Началась новая, страшная эпоха в истории Соединенных Штатов и ЦРУ. Теперь скрыть то обстоятельство, что главный орган контрразведки знал обо всех передвижениях человека, не только угрожавшего едва ли не во всеуслышание убить Президента, но и осуществившего свою угрозу, было практически невозможно. Надежда на то, что ФБР и ЦРУ будут прикрывать друг друга, опасаясь сделать достоянием гласности собственные неблаговидные дела, еще была, но на глазах обоих ведомств становилась все более призрачной.
Досье (Ли Харви Освальд). Сразу после убийства Джона Ф. Кеннеди фигура Ли Харви Освальда стала притчей во языцех не только для американских средств массовой информации, но и для американских спецслужб. Дело было в том, что, при должной степени осмотрительности и бдительности с их стороны, далласских событий можно было избежать. Теперь предстояло решить, кто был прав, а кто виноват в вопросах пресечения деятельности Освальда, предшествующей событиям 22 ноября 1963 года…
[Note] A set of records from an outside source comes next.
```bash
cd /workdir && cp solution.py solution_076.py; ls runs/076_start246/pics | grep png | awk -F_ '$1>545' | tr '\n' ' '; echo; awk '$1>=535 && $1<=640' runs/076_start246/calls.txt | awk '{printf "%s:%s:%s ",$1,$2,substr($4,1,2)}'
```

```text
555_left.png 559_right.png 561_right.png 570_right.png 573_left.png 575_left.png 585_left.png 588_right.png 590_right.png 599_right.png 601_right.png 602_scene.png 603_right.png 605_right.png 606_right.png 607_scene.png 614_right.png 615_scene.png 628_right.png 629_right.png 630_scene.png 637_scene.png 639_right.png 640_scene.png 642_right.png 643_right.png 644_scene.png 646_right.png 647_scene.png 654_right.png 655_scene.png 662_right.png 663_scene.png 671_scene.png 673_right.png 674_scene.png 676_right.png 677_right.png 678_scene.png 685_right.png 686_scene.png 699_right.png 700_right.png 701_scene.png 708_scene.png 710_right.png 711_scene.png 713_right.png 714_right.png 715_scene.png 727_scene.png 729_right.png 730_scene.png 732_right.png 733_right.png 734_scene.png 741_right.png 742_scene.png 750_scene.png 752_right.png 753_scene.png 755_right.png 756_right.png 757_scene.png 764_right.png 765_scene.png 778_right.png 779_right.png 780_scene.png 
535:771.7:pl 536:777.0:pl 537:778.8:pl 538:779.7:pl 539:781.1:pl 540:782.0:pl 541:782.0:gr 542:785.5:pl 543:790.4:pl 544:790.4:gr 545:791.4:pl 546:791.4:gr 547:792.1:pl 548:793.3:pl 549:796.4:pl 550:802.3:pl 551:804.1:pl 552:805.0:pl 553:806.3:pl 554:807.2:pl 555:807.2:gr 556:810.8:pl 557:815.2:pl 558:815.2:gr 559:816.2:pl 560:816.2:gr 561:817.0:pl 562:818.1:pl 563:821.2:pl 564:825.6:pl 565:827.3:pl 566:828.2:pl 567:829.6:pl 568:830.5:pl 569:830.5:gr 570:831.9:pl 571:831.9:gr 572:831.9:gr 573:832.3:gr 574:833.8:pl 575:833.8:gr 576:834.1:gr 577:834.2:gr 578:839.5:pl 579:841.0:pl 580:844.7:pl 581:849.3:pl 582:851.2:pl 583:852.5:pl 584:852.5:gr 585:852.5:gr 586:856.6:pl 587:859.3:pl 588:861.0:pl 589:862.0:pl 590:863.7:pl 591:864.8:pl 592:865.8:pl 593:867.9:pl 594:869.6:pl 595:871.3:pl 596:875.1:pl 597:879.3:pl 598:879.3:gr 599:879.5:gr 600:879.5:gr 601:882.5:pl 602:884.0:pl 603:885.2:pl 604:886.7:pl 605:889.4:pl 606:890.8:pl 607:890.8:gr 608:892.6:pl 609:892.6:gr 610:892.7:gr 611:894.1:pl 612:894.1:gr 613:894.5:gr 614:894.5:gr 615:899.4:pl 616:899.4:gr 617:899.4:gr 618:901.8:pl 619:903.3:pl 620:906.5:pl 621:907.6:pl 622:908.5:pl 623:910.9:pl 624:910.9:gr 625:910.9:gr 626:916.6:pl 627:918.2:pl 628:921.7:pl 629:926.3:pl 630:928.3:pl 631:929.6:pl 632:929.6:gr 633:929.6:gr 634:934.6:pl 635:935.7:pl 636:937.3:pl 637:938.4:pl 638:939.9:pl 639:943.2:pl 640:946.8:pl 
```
Жизнь этого парня, родившегося в Новом Орлеане в 1939 году, ничем не отличалась от жизни его ровесников — обычное детство очень среднего класса с матерью-одиночкой, работа клерком и курьером, чтобы заработать немного карманных денег, служба в морской пехоте в японском Ацуги, обычные во все времена потасовки с сослуживцами. Правда, одно маленькое отличие все же было — во время срочной службы он стал марксистом и трезвонил об этом на каждом углу. Во многом, это повлияло на определение его дальнейшей судьбы, после возвращения домой…
В 1959 году, когда Ли исполнилось 20 лет, он решил эмигрировать. И не просто эмигрировать, а эмигрировать в СССР! Что и осуществил в октябре 1959 года. Сразу после прибытия Освальд заявил о своём желании получить советское гражданство, но 21 октября его ходатайство было отклонено. Тогда Освальд вскрыл вены на левой руке в ванне своего гостиничного номера, после чего был помещён в психиатрическую больницу.
31 октября Освальд явился в посольство США в Москве, заявив, что желает отказаться от американского гражданства. О бегстве морского пехотинца США в Советский Союз было сообщено на первой полосе Ассошиэйтед Пресс и в других газетах в 1959 году.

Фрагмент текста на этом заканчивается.